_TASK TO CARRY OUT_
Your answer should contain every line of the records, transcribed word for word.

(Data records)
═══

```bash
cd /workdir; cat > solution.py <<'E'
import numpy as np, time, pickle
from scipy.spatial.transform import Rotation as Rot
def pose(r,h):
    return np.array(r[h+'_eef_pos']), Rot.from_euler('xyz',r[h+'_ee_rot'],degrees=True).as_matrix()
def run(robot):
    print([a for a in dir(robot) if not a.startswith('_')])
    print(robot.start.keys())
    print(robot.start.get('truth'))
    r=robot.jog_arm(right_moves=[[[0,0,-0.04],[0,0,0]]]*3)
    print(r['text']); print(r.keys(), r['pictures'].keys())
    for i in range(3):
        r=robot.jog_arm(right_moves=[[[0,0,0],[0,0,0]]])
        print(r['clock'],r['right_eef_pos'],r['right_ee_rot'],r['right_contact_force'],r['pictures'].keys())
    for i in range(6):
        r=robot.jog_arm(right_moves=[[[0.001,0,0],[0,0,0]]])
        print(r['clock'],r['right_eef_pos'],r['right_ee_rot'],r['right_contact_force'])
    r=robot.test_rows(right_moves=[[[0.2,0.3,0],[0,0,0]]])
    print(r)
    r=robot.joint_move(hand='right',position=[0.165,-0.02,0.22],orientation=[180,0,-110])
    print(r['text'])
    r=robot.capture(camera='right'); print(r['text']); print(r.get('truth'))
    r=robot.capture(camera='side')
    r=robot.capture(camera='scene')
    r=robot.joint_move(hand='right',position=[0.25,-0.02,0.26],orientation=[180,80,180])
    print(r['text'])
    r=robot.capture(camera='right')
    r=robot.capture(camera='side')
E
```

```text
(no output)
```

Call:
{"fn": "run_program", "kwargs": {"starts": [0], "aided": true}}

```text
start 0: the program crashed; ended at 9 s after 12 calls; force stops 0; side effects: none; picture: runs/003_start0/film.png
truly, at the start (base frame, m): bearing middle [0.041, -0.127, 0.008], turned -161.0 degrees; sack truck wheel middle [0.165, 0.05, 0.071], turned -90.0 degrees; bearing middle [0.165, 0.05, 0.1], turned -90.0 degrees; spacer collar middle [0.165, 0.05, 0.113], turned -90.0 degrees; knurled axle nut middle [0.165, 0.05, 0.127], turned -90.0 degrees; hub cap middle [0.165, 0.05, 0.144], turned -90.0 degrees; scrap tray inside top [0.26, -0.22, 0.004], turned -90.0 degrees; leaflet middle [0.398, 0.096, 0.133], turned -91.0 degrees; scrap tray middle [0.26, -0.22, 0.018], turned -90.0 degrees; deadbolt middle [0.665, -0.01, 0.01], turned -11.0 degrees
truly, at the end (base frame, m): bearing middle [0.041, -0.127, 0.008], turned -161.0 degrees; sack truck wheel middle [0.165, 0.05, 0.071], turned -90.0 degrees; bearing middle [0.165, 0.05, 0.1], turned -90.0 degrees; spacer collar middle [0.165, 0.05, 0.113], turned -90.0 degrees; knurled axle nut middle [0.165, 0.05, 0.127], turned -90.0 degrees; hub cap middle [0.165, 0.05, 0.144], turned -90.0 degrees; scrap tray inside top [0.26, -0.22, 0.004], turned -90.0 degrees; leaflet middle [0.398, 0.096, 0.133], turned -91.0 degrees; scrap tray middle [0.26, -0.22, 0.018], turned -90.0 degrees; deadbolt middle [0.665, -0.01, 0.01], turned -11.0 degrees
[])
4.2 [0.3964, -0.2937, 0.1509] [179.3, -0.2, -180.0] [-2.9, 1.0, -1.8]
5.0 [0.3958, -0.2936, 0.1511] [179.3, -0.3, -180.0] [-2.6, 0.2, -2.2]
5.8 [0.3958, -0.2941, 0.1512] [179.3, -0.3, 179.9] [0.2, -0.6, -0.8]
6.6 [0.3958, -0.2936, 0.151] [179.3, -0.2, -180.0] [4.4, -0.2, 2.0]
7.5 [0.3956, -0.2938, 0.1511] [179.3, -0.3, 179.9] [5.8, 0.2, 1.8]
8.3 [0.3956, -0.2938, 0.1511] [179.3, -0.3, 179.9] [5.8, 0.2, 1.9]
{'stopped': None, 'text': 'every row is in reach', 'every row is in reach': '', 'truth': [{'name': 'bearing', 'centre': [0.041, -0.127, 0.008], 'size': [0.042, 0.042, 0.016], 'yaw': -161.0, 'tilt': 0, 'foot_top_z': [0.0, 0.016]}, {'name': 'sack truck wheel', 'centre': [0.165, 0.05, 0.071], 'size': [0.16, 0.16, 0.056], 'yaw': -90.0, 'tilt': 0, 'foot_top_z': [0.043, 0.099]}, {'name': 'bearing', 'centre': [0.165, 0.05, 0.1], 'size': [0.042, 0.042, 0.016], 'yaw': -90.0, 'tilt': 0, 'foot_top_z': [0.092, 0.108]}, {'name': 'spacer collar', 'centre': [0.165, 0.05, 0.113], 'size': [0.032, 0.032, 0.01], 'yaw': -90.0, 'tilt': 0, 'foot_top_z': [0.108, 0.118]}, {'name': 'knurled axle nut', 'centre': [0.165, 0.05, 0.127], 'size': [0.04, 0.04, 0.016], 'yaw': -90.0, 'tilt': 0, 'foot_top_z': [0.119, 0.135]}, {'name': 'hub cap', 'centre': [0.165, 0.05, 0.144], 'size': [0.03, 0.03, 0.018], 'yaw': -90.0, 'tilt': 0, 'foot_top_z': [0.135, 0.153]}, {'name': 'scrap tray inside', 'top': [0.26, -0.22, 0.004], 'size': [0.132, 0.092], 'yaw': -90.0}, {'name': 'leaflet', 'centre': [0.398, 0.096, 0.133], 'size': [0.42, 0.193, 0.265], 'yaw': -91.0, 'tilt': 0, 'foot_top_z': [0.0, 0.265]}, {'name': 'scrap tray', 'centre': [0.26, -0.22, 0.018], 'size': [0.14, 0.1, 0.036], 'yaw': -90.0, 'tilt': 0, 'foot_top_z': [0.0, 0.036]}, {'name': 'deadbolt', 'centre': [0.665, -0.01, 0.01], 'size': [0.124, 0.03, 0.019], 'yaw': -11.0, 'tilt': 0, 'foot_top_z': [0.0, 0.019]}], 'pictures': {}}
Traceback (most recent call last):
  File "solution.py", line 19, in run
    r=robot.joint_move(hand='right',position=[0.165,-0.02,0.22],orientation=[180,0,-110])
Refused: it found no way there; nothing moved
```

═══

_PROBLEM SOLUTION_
```bash
cd /workdir; cat > solution.py <<'E'
import numpy as np, time, pickle
from scipy.spatial.transform import Rotation as Rot
def pose(r,h):
    return np.array(r[h+'_eef_pos']), Rot.from_euler('xyz',r[h+'_ee_rot'],degrees=True).as_matrix()
def run(robot):
    print([a for a in dir(robot) if not a.startswith('_')])
    print(robot.start.keys())
    print(robot.start.get('truth'))
    r=robot.jog_arm(right_moves=[[[0,0,-0.04],[0,0,0]]]*3)
    print(r['text']); print(r.keys(), r['pictures'].keys())
    for i in range(3):
        r=robot.jog_arm(right_moves=[[[0,0,0],[0,0,0]]])
        print(r['clock'],r['right_eef_pos'],r['right_ee_rot'],r['right_contact_force'],r['pictures'].keys())
    for i in range(6):
        r=robot.jog_arm(right_moves=[[[0.001,0,0],[0,0,0]]])
        print(r['clock'],r['right_eef_pos'],r['right_ee_rot'],r['right_contact_force'])
    r=robot.test_rows(right_moves=[[[0.2,0.3,0],[0,0,0]]])
    print(r)
    r=robot.joint_move(hand='right',position=[0.165,-0.02,0.22],orientation=[180,0,-110])
    print(r['text'])
    r=robot.capture(camera='right'); print(r['text']); print(r.get('truth'))
    r=robot.capture(camera='side')
    r=robot.capture(camera='scene')
    r=robot.joint_move(hand='right',position=[0.25,-0.02,0.26],orientation=[180,80,180])
    print(r['text'])
    r=robot.capture(camera='right')
    r=robot.capture(camera='side')
E
```

```text
(no output)
```

Call:
{"fn": "run_program", "kwargs": {"starts": [0], "aided": true}}

```text
start 0: the program crashed; ended at 9 s after 12 calls; force stops 0; side effects: none; picture: runs/003_start0/film.png
truly, at the start (base frame, m): bearing middle [0.041, -0.127, 0.008], turned -161.0 degrees; sack truck wheel middle [0.165, 0.05, 0.071], turned -90.0 degrees; bearing middle [0.165, 0.05, 0.1], turned -90.0 degrees; spacer collar middle [0.165, 0.05, 0.113], turned -90.0 degrees; knurled axle nut middle [0.165, 0.05, 0.127], turned -90.0 degrees; hub cap middle [0.165, 0.05, 0.144], turned -90.0 degrees; scrap tray inside top [0.26, -0.22, 0.004], turned -90.0 degrees; leaflet middle [0.398, 0.096, 0.133], turned -91.0 degrees; scrap tray middle [0.26, -0.22, 0.018], turned -90.0 degrees; deadbolt middle [0.665, -0.01, 0.01], turned -11.0 degrees
truly, at the end (base frame, m): bearing middle [0.041, -0.127, 0.008], turned -161.0 degrees; sack truck wheel middle [0.165, 0.05, 0.071], turned -90.0 degrees; bearing middle [0.165, 0.05, 0.1], turned -90.0 degrees; spacer collar middle [0.165, 0.05, 0.113], turned -90.0 degrees; knurled axle nut middle [0.165, 0.05, 0.127], turned -90.0 degrees; hub cap middle [0.165, 0.05, 0.144], turned -90.0 degrees; scrap tray inside top [0.26, -0.22, 0.004], turned -90.0 degrees; leaflet middle [0.398, 0.096, 0.133], turned -91.0 degrees; scrap tray middle [0.26, -0.22, 0.018], turned -90.0 degrees; deadbolt middle [0.665, -0.01, 0.01], turned -11.0 degrees
[])
4.2 [0.3964, -0.2937, 0.1509] [179.3, -0.2, -180.0] [-2.9, 1.0, -1.8]
5.0 [0.3958, -0.2936, 0.1511] [179.3, -0.3, -180.0] [-2.6, 0.2, -2.2]
5.8 [0.3958, -0.2941, 0.1512] [179.3, -0.3, 179.9] [0.2, -0.6, -0.8]
6.6 [0.3958, -0.2936, 0.151] [179.3, -0.2, -180.0] [4.4, -0.2, 2.0]
7.5 [0.3956, -0.2938, 0.1511] [179.3, -0.3, 179.9] [5.8, 0.2, 1.8]
8.3 [0.3956, -0.2938, 0.1511] [179.3, -0.3, 179.9] [5.8, 0.2, 1.9]
{'stopped': None, 'text': 'every row is in reach', 'every row is in reach': '', 'truth': [{'name': 'bearing', 'centre': [0.041, -0.127, 0.008], 'size': [0.042, 0.042, 0.016], 'yaw': -161.0, 'tilt': 0, 'foot_top_z': [0.0, 0.016]}, {'name': 'sack truck wheel', 'centre': [0.165, 0.05, 0.071], 'size': [0.16, 0.16, 0.056], 'yaw': -90.0, 'tilt': 0, 'foot_top_z': [0.043, 0.099]}, {'name': 'bearing', 'centre': [0.165, 0.05, 0.1], 'size': [0.042, 0.042, 0.016], 'yaw': -90.0, 'tilt': 0, 'foot_top_z': [0.092, 0.108]}, {'name': 'spacer collar', 'centre': [0.165, 0.05, 0.113], 'size': [0.032, 0.032, 0.01], 'yaw': -90.0, 'tilt': 0, 'foot_top_z': [0.108, 0.118]}, {'name': 'knurled axle nut', 'centre': [0.165, 0.05, 0.127], 'size': [0.04, 0.04, 0.016], 'yaw': -90.0, 'tilt': 0, 'foot_top_z': [0.119, 0.135]}, {'name': 'hub cap', 'centre': [0.165, 0.05, 0.144], 'size': [0.03, 0.03, 0.018], 'yaw': -90.0, 'tilt': 0, 'foot_top_z': [0.135, 0.153]}, {'name': 'scrap tray inside', 'top': [0.26, -0.22, 0.004], 'size': [0.132, 0.092], 'yaw': -90.0}, {'name': 'leaflet', 'centre': [0.398, 0.096, 0.133], 'size': [0.42, 0.193, 0.265], 'yaw': -91.0, 'tilt': 0, 'foot_top_z': [0.0, 0.265]}, {'name': 'scrap tray', 'centre': [0.26, -0.22, 0.018], 'size': [0.14, 0.1, 0.036], 'yaw': -90.0, 'tilt': 0, 'foot_top_z': [0.0, 0.036]}, {'name': 'deadbolt', 'centre': [0.665, -0.01, 0.01], 'size': [0.124, 0.03, 0.019], 'yaw': -11.0, 'tilt': 0, 'foot_top_z': [0.0, 0.019]}], 'pictures': {}}
Traceback (most recent call last):
  File "solution.py", line 19, in run
    r=robot.joint_move(hand='right',position=[0.165,-0.02,0.22],orientation=[180,0,-110])
Refused: it found no way there; nothing moved
```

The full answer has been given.